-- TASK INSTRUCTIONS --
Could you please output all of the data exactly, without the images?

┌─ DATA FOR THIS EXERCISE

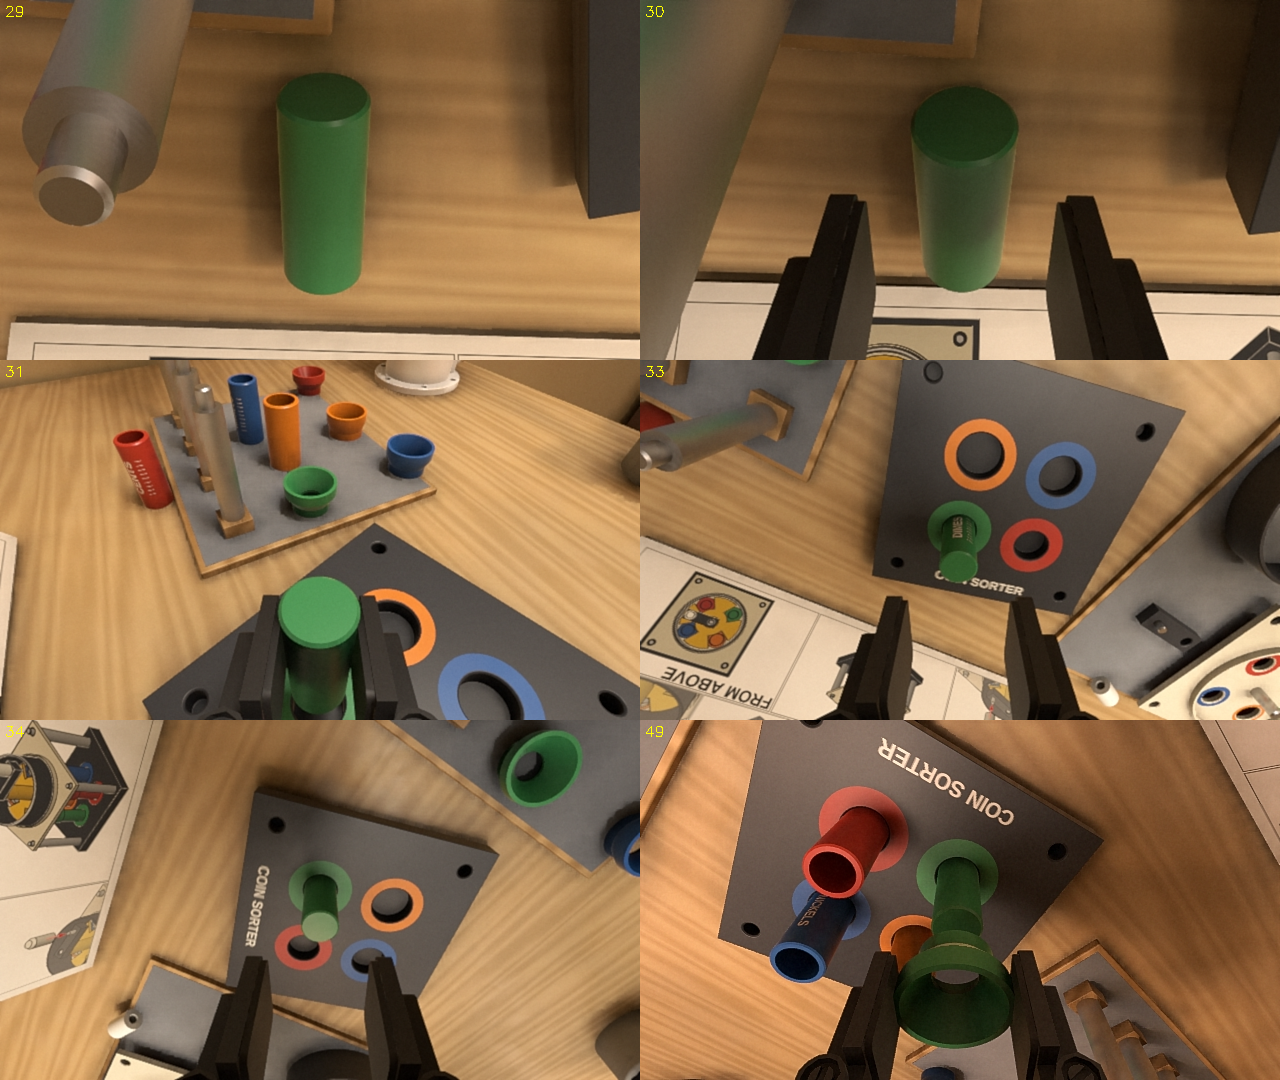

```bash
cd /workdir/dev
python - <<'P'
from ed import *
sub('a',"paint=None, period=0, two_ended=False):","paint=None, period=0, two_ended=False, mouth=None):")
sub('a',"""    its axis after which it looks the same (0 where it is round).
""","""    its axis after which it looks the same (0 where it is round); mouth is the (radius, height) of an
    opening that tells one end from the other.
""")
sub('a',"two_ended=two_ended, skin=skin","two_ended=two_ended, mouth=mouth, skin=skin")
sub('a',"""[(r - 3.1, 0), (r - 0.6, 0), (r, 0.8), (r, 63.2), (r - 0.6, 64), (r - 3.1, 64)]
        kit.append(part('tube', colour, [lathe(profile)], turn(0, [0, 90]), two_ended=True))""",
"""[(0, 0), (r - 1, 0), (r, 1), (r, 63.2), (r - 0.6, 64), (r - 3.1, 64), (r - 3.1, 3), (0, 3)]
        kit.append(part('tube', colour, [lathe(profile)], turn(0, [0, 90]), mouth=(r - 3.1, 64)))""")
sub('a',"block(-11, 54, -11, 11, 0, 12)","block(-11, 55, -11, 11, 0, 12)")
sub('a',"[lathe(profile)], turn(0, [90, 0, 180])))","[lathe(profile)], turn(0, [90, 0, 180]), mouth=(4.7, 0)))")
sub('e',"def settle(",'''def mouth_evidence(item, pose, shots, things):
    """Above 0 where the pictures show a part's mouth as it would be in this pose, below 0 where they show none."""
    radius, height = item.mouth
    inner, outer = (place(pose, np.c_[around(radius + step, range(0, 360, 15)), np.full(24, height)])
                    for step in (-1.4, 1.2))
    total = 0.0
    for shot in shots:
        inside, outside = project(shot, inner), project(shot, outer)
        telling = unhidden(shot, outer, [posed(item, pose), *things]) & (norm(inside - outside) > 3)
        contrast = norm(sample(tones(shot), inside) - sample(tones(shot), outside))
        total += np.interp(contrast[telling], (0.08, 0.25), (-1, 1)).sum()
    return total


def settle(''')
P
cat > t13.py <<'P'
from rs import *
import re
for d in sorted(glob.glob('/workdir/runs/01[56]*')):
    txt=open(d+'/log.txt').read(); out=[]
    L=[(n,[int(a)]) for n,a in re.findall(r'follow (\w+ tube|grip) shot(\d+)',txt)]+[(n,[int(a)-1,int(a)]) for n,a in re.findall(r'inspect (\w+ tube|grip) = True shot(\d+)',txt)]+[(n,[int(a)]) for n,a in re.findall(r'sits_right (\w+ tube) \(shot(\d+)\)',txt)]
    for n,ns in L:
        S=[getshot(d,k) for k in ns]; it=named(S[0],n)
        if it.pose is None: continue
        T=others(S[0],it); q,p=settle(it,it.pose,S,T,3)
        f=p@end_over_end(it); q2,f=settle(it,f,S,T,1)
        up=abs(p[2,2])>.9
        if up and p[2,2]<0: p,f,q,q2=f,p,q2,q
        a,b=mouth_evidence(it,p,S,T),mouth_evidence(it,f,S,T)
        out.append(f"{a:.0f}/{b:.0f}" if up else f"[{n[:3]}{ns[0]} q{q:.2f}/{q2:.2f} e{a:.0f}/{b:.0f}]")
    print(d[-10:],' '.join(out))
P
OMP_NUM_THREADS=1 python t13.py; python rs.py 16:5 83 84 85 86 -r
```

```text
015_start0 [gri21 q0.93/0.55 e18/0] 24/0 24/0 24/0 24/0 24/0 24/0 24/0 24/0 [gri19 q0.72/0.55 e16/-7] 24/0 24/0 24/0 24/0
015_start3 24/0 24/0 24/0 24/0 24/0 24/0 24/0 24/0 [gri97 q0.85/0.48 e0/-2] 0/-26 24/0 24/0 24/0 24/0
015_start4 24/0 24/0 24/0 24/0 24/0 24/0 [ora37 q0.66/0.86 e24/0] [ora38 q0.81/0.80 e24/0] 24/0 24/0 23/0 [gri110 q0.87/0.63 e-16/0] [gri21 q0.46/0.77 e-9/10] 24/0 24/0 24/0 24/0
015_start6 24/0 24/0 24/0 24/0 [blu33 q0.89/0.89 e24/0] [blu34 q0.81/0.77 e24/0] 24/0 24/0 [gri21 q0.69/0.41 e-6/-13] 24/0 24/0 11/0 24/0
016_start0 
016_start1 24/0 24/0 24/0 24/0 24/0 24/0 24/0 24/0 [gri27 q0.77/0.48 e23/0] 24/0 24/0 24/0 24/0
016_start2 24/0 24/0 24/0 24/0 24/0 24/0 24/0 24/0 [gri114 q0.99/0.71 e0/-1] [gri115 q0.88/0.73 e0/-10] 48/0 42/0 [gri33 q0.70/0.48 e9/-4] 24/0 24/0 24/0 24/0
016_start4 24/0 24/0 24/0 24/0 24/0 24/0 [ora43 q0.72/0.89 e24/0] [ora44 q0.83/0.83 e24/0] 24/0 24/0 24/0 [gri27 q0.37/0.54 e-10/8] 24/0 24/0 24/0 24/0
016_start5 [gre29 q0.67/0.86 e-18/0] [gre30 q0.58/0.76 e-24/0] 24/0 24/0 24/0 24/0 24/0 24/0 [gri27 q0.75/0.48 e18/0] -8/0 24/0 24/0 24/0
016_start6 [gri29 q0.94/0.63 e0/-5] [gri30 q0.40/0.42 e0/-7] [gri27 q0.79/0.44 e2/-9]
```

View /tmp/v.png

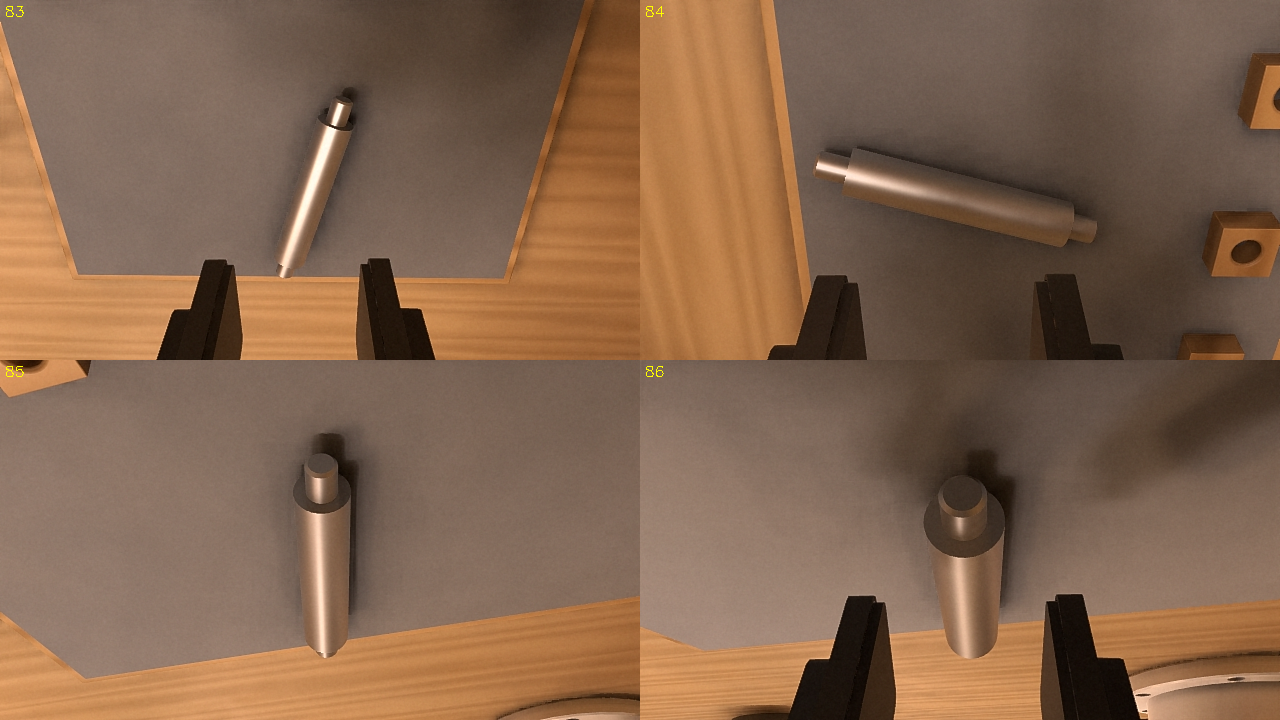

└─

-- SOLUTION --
```bash
cd /workdir/dev
python - <<'P'
from ed import *
sub('a',"paint=None, period=0, two_ended=False):","paint=None, period=0, two_ended=False, mouth=None):")
sub('a',"""    its axis after which it looks the same (0 where it is round).
""","""    its axis after which it looks the same (0 where it is round); mouth is the (radius, height) of an
    opening that tells one end from the other.
""")
sub('a',"two_ended=two_ended, skin=skin","two_ended=two_ended, mouth=mouth, skin=skin")
sub('a',"""[(r - 3.1, 0), (r - 0.6, 0), (r, 0.8), (r, 63.2), (r - 0.6, 64), (r - 3.1, 64)]
        kit.append(part('tube', colour, [lathe(profile)], turn(0, [0, 90]), two_ended=True))""",
"""[(0, 0), (r - 1, 0), (r, 1), (r, 63.2), (r - 0.6, 64), (r - 3.1, 64), (r - 3.1, 3), (0, 3)]
        kit.append(part('tube', colour, [lathe(profile)], turn(0, [0, 90]), mouth=(r - 3.1, 64)))""")
sub('a',"block(-11, 54, -11, 11, 0, 12)","block(-11, 55, -11, 11, 0, 12)")
sub('a',"[lathe(profile)], turn(0, [90, 0, 180])))","[lathe(profile)], turn(0, [90, 0, 180]), mouth=(4.7, 0)))")
sub('e',"def settle(",'''def mouth_evidence(item, pose, shots, things):
    """Above 0 where the pictures show a part's mouth as it would be in this pose, below 0 where they show none."""
    radius, height = item.mouth
    inner, outer = (place(pose, np.c_[around(radius + step, range(0, 360, 15)), np.full(24, height)])
                    for step in (-1.4, 1.2))
    total = 0.0
    for shot in shots:
        inside, outside = project(shot, inner), project(shot, outer)
        telling = unhidden(shot, outer, [posed(item, pose), *things]) & (norm(inside - outside) > 3)
        contrast = norm(sample(tones(shot), inside) - sample(tones(shot), outside))
        total += np.interp(contrast[telling], (0.08, 0.25), (-1, 1)).sum()
    return total


def settle(''')
P
cat > t13.py <<'P'
from rs import *
import re
for d in sorted(glob.glob('/workdir/runs/01[56]*')):
    txt=open(d+'/log.txt').read(); out=[]
    L=[(n,[int(a)]) for n,a in re.findall(r'follow (\w+ tube|grip) shot(\d+)',txt)]+[(n,[int(a)-1,int(a)]) for n,a in re.findall(r'inspect (\w+ tube|grip) = True shot(\d+)',txt)]+[(n,[int(a)]) for n,a in re.findall(r'sits_right (\w+ tube) \(shot(\d+)\)',txt)]
    for n,ns in L:
        S=[getshot(d,k) for k in ns]; it=named(S[0],n)
        if it.pose is None: continue
        T=others(S[0],it); q,p=settle(it,it.pose,S,T,3)
        f=p@end_over_end(it); q2,f=settle(it,f,S,T,1)
        up=abs(p[2,2])>.9
        if up and p[2,2]<0: p,f,q,q2=f,p,q2,q
        a,b=mouth_evidence(it,p,S,T),mouth_evidence(it,f,S,T)
        out.append(f"{a:.0f}/{b:.0f}" if up else f"[{n[:3]}{ns[0]} q{q:.2f}/{q2:.2f} e{a:.0f}/{b:.0f}]")
    print(d[-10:],' '.join(out))
P
OMP_NUM_THREADS=1 python t13.py; python rs.py 16:5 83 84 85 86 -r
```

```text
015_start0 [gri21 q0.93/0.55 e18/0] 24/0 24/0 24/0 24/0 24/0 24/0 24/0 24/0 [gri19 q0.72/0.55 e16/-7] 24/0 24/0 24/0 24/0
015_start3 24/0 24/0 24/0 24/0 24/0 24/0 24/0 24/0 [gri97 q0.85/0.48 e0/-2] 0/-26 24/0 24/0 24/0 24/0
015_start4 24/0 24/0 24/0 24/0 24/0 24/0 [ora37 q0.66/0.86 e24/0] [ora38 q0.81/0.80 e24/0] 24/0 24/0 23/0 [gri110 q0.87/0.63 e-16/0] [gri21 q0.46/0.77 e-9/10] 24/0 24/0 24/0 24/0
015_start6 24/0 24/0 24/0 24/0 [blu33 q0.89/0.89 e24/0] [blu34 q0.81/0.77 e24/0] 24/0 24/0 [gri21 q0.69/0.41 e-6/-13] 24/0 24/0 11/0 24/0
016_start0 
016_start1 24/0 24/0 24/0 24/0 24/0 24/0 24/0 24/0 [gri27 q0.77/0.48 e23/0] 24/0 24/0 24/0 24/0
016_start2 24/0 24/0 24/0 24/0 24/0 24/0 24/0 24/0 [gri114 q0.99/0.71 e0/-1] [gri115 q0.88/0.73 e0/-10] 48/0 42/0 [gri33 q0.70/0.48 e9/-4] 24/0 24/0 24/0 24/0
016_start4 24/0 24/0 24/0 24/0 24/0 24/0 [ora43 q0.72/0.89 e24/0] [ora44 q0.83/0.83 e24/0] 24/0 24/0 24/0 [gri27 q0.37/0.54 e-10/8] 24/0 24/0 24/0 24/0
016_start5 [gre29 q0.67/0.86 e-18/0] [gre30 q0.58/0.76 e-24/0] 24/0 24/0 24/0 24/0 24/0 24/0 [gri27 q0.75/0.48 e18/0] -8/0 24/0 24/0 24/0
016_start6 [gri29 q0.94/0.63 e0/-5] [gri30 q0.40/0.42 e0/-7] [gri27 q0.79/0.44 e2/-9]
```

View /tmp/v.png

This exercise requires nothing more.